Bridging
A big disadvantage
to running NAT on your wireless hosts is that they become less
accessible to your wired hosts. While the wireless users can make
connections to any machine on the wire, connecting back through a NAT
is difficult (the AirPort provides some basic support for this by
allowing for static port mappings, but this is far from convenient).
For example, if you are running a Windows client on the wireless, the
Network Neighborhood will show other wireless clients only and not
any machines on the wire, since NAT effectively hides broadcast
traffic (which the Windows SMB protocol relies on). If you already
have a DHCP server on your wired network, and are running private
addresses, the NAT and DHCP functions of the AirPort are redundant,
and can simply get in the way.
Rather than duplicate effort and make life difficult, you can
disable NAT
and DHCP and enable bridging to the wire. Turn off DHCP under
DHCP Functions (as we saw previously), and check
the Act as transparent bridge (no NAT) under the
Bridging Functions tab. When the AirPort is
operating in this mode, all traffic destined for your wireless
clients that happens on the wire gets broadcast over wireless, and
vice versa. This includes broadcast traffic (such as DHCP requests
and SMB announcement traffic). Apart from wireless authentication,
this makes your AirPort seem completely invisible to the rest of your
network.
Once bridging is enabled, you may find it difficult to get the unit
back into NAT mode. If it seems unresponsive to the Java Configurator
(or Mac AirPort Admin utility) while in bridging mode, there are a
couple of ways to bring it back.
If you have a Mac, you can do a manual
reset.
Push the tiny button on the bottom of the AirPort with a paper clip
for about two seconds. The green center light on top will change to
amber. Connect the Ethernet port on your AirPort to your Mac and run
the admin utility. The software should let you
restore the AirPort to the default settings. You have five minutes to
do this before the amber light turns green and reverts to bridged
mode.
If you're running Linux, you can easily bring the
AirPort back online using Lucent's
cliproxy utility, without needing a hard reset.

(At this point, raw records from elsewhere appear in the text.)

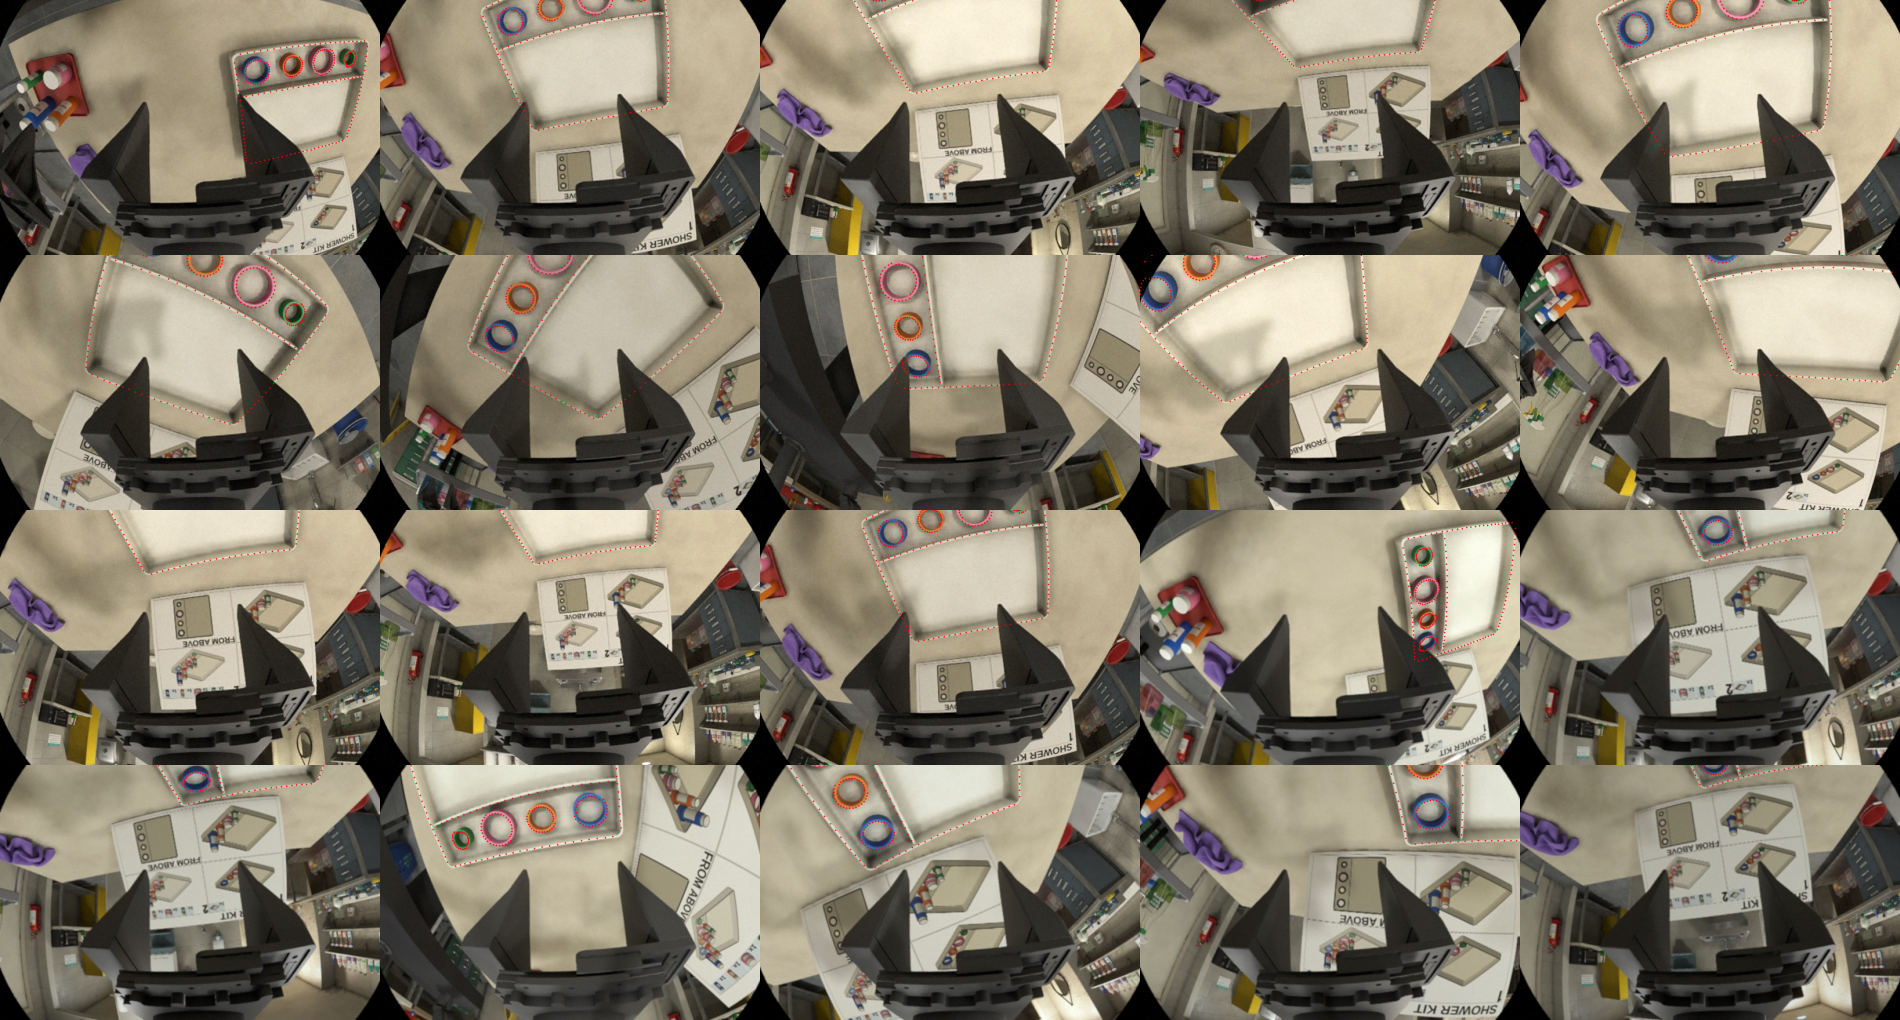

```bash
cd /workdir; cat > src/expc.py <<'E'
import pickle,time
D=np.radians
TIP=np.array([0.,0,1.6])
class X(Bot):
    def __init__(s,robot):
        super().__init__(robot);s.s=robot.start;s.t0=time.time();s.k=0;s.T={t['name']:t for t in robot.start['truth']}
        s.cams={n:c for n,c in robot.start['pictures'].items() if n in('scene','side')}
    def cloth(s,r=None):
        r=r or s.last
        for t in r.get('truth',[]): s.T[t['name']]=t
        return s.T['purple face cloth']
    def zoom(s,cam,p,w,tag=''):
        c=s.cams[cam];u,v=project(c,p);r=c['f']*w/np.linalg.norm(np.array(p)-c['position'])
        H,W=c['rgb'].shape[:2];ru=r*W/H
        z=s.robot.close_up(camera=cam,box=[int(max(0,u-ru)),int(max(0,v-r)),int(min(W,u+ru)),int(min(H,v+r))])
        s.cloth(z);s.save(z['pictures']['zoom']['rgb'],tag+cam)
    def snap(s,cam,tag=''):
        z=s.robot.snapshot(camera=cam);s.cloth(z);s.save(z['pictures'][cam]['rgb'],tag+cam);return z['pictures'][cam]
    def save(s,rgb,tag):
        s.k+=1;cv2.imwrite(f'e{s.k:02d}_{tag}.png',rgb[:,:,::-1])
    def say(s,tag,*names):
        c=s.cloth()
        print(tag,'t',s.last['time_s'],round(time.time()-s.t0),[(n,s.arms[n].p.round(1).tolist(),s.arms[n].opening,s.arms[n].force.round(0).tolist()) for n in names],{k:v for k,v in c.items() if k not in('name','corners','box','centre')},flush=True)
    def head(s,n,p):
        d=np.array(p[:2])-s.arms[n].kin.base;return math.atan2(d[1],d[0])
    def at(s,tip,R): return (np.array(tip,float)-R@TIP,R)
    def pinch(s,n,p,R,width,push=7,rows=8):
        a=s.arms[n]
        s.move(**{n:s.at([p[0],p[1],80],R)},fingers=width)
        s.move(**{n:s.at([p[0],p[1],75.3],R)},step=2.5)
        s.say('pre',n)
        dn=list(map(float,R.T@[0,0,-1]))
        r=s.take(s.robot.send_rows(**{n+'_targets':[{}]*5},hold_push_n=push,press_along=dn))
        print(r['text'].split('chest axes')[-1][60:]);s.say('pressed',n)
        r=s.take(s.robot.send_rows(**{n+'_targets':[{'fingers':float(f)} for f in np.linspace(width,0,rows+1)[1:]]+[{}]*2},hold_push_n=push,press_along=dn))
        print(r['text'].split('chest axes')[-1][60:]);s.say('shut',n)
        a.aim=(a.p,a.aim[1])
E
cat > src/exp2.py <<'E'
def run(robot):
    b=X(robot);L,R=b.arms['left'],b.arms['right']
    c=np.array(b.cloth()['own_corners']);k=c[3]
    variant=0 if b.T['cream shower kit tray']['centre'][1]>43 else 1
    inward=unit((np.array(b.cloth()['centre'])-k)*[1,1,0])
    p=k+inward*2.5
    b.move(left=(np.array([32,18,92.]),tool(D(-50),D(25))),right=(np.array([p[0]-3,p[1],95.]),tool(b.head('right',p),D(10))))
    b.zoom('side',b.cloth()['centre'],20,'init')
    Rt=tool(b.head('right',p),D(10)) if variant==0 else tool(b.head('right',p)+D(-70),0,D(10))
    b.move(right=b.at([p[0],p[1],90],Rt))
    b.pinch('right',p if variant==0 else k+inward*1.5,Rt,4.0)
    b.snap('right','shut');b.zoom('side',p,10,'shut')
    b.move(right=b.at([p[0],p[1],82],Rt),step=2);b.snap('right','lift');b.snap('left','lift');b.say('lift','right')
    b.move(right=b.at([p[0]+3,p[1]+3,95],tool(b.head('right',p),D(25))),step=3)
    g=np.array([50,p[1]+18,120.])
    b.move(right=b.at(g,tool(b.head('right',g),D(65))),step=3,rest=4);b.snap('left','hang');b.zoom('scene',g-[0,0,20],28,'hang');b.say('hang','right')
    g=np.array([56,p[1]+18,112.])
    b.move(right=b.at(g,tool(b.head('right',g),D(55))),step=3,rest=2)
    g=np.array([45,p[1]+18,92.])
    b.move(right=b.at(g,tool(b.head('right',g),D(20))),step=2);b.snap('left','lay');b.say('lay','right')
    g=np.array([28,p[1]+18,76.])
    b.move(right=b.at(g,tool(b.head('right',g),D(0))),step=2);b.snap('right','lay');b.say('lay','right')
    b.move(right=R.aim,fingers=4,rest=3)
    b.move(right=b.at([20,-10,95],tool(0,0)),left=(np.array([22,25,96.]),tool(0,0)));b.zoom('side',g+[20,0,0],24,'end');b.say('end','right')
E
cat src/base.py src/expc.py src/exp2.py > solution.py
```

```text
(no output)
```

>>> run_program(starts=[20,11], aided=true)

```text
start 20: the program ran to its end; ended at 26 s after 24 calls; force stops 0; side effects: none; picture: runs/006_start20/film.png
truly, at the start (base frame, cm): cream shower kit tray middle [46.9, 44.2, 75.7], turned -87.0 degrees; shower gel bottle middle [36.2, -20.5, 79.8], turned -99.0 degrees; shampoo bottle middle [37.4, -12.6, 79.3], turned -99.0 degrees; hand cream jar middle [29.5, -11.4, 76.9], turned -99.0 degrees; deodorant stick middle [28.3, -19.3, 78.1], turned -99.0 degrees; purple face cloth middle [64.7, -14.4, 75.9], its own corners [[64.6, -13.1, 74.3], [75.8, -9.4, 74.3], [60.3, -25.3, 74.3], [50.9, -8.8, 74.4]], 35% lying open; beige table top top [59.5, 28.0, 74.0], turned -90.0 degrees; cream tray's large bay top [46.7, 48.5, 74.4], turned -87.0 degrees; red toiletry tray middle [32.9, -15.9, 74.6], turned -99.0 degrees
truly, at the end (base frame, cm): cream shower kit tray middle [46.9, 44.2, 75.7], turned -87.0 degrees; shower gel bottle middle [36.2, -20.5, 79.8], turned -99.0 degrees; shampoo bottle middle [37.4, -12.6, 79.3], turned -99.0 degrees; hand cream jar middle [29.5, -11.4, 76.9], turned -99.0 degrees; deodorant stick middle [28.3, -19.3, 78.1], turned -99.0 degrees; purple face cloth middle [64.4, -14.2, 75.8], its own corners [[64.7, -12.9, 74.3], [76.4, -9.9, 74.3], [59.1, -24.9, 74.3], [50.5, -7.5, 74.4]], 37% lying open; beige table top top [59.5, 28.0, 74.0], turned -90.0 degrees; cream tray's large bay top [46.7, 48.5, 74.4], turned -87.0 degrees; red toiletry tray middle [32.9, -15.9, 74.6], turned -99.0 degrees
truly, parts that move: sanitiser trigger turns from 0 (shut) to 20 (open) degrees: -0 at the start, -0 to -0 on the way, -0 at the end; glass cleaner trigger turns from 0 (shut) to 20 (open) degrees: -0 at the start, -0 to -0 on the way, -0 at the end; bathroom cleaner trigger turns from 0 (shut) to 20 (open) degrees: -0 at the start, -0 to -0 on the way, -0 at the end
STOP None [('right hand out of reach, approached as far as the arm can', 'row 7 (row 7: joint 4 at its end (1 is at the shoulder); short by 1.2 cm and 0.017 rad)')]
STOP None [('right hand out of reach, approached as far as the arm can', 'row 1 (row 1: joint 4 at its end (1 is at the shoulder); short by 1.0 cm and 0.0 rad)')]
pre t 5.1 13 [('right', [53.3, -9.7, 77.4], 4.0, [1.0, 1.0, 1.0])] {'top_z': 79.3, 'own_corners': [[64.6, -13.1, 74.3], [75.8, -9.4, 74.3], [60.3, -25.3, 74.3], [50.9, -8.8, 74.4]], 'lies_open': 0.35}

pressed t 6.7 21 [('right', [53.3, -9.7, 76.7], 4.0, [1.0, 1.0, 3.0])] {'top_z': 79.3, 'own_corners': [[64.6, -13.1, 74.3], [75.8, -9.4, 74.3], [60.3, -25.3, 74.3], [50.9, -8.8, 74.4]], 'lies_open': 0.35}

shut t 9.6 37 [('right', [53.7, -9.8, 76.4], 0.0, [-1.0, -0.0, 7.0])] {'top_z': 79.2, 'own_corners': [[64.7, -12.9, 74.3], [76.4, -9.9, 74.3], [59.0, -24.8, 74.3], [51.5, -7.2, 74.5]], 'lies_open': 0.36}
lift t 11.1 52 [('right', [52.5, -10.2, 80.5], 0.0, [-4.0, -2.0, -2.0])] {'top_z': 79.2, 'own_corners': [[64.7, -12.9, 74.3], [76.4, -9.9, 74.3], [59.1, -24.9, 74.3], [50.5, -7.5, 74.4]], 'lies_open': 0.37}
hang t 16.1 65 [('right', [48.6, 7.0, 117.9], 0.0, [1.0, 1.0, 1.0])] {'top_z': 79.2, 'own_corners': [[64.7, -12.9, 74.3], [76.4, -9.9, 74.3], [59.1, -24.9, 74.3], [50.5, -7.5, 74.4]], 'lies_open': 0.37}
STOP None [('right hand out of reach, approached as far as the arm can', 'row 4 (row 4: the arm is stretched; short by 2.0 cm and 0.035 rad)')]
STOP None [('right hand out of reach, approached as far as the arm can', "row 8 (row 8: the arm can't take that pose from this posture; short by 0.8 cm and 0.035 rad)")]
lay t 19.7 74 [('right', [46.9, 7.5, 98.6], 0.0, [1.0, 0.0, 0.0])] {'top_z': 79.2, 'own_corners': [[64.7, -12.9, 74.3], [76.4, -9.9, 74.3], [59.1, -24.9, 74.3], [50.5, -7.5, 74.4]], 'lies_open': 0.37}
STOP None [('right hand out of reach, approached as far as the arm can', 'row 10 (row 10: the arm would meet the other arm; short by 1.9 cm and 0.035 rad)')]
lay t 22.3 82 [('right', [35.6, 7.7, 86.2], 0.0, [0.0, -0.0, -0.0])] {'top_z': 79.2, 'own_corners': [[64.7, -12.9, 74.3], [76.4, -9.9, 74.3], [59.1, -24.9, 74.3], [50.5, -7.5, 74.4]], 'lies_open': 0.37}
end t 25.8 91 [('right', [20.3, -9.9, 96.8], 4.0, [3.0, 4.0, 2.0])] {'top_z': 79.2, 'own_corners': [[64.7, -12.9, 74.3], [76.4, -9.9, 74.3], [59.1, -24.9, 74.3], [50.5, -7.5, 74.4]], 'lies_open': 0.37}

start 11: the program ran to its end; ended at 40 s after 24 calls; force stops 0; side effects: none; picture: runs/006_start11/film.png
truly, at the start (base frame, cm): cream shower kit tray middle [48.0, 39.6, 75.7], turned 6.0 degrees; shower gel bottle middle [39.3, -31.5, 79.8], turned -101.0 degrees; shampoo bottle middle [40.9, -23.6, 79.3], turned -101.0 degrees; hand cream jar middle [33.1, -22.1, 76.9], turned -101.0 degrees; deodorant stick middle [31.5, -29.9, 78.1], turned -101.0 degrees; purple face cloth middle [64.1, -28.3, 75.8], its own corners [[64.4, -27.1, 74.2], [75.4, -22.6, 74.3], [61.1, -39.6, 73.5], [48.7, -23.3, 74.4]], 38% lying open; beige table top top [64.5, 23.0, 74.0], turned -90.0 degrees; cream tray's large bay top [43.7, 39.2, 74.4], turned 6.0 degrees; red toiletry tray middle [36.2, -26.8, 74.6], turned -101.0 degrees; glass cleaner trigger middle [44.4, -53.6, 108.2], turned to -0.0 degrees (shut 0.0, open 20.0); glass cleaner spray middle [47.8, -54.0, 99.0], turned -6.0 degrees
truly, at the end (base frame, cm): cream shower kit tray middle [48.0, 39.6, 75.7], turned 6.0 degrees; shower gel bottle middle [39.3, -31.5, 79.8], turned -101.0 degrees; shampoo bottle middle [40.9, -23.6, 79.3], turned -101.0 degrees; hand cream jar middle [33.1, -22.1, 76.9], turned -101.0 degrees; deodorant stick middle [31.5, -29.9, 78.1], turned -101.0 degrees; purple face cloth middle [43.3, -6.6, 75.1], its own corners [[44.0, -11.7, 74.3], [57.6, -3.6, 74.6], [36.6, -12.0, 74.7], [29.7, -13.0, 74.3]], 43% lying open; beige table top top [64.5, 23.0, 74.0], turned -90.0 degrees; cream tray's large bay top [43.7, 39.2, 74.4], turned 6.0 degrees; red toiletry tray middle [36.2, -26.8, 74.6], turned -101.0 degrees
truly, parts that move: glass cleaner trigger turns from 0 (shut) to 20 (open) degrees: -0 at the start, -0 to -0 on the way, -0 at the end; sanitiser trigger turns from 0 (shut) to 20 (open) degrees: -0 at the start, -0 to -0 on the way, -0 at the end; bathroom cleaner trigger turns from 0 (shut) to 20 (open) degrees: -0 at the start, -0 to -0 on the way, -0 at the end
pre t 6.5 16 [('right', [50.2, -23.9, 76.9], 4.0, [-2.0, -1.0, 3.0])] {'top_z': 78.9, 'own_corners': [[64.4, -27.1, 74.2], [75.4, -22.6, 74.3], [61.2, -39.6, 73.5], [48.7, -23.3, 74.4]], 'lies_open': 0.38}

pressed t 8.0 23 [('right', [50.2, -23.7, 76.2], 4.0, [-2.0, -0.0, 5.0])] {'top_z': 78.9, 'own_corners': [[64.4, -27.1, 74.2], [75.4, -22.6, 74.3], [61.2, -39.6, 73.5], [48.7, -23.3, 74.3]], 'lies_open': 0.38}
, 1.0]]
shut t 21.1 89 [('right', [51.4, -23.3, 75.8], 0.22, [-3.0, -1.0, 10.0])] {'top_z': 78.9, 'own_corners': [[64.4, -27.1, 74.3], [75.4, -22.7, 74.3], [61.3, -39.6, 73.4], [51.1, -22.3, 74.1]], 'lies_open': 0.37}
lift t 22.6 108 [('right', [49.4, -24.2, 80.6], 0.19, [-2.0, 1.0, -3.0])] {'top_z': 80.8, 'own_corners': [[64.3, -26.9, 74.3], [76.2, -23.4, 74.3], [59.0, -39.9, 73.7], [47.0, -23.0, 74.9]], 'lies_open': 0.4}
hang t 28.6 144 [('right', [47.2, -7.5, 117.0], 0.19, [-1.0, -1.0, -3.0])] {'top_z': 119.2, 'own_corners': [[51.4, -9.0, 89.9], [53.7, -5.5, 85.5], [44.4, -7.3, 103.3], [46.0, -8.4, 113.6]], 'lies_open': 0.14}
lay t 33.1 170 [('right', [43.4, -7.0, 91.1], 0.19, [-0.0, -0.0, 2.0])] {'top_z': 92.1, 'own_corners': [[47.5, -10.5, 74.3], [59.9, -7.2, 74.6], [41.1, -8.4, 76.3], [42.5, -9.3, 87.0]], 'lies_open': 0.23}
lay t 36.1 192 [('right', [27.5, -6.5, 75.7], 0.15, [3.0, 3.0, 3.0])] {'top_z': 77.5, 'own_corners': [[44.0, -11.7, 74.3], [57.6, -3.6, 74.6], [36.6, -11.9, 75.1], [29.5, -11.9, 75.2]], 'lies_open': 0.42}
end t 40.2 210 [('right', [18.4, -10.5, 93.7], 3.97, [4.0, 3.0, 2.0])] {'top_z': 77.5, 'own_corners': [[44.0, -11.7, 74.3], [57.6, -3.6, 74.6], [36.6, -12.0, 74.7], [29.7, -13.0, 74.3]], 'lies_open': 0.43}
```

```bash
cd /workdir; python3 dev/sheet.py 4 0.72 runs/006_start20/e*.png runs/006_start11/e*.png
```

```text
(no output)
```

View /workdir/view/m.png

Run the following commands from a Linux machine (either on the wire,
or associated over the wireless):
$ cliproxy
[ORiNOCO]> show accesspoints
Searching...
Hostname Eth Address IP Address Description
------------- -------------- ---------------- --------------------
NoCat 0030.42fa.cade 192.168.0.5 Base Station V3.64
[ORiNOCO]> configure remote 192.168.0.5 public
Config loaded from 192.168.0.5
NoCat> configure terminal
NoCat(config)> no service bridging
NoCat(config)> service napt
NoCat(config)> service dhcp-server
NoCat(config)> done
NoCat> write remote 192.168.0.5 public
NoCat> exit
Of course, substitute your password for public
and IP address where applicable. At this point, the
AirPort should reboot with NAT and DHCP enabled and bridging turned
off.
If you're running Windows and need to reset an
AirPort in bridged mode, I suggest you make friends with a Mac or
Linux user. You might be able to get things back to normal by doing a
hard reset (holding down the reset button with a paper clip for 30
seconds while powering the unit up), but I've never
been able to make that work. The previous two methods—using a
Mac hard reset or the Linux cliproxy
utility—have worked well for me in the past. I keep a copy of
cliproxy handy for just this reason.